Testing Educational Justice

In “Spinning America’s Report Card,” Paul E. Peterson and Eric A. Hanushek wrote “…progress for American children came to a halt when the Obama administration stopped focusing on student test scores….”

In today’s Wall Street Journal, the authors of the Friedman Foundation’s More Than Scores report, Jim Kelly and Ben Scafidi, provide a different perspective on high-stakes testing:

Messrs. Peterson and Hanushek correctly refute the Obama administration’s claim of significant student performance progress on the NAEP math and reading standardized tests. Yet implicit in the valuable exercise performed by those champions of well-reasoned education policy is support for a disturbing development—the increasing tendency of education reformers to equate school accountability with student results on standardized tests. That equation overshadows the fact most parents place little emphasis on standardized test scores. More than standardized test scores, parents of those receiving scholarships through Georgia’s largest K–12 tuition tax-credit program emphasize school discipline, a better learning environment, smaller class sizes, improved student safety and more individual attention for their children.
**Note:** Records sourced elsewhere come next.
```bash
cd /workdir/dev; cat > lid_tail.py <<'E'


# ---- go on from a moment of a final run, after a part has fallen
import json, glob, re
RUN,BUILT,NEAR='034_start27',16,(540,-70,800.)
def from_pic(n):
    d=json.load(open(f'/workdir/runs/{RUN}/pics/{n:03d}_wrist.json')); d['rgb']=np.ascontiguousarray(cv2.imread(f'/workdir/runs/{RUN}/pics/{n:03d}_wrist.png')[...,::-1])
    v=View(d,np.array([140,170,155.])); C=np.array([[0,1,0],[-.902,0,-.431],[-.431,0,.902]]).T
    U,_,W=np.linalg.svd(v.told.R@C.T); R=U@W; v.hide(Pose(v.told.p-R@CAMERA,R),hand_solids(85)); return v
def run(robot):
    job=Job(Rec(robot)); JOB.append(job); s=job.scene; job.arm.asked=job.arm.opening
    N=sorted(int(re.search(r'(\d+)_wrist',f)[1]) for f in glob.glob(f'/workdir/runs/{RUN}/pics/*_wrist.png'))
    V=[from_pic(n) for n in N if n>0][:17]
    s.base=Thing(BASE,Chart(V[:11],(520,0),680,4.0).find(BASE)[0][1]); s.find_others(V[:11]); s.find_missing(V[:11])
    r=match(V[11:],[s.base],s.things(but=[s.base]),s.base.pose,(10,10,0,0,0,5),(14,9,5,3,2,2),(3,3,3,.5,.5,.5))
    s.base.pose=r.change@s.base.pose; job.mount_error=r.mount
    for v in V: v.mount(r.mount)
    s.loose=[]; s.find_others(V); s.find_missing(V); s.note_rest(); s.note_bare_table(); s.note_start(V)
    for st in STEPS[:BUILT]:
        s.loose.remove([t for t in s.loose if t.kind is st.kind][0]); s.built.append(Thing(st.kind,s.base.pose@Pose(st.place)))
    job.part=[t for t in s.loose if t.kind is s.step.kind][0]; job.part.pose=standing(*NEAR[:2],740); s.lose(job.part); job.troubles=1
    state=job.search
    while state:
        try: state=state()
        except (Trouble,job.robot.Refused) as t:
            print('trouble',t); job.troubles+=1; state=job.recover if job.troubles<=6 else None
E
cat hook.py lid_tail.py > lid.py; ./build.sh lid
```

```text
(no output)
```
Instead of acknowledging this reality and pursuing educational freedom that empowers parents to secure the education that is in the best interests of their children, some reformers are pursuing educational justice, which is designed to “rescue” children of low-income families from failing public schools. But that requires private schools to then prove they are rescuing children by raising student standardized test scores, which means adopting national standards, which means aligning the curriculum to those standards, which means testing students on that curriculum, which means teaching to the test—just like the public schools those families are trying to escape.

Kelly and Scafidi don’t deny the need for school accountability in More Than Scores. Rather, they question who should be driving it: government or parents? That sounds a lot like another education policy debate we’re having right now, doesn’t it?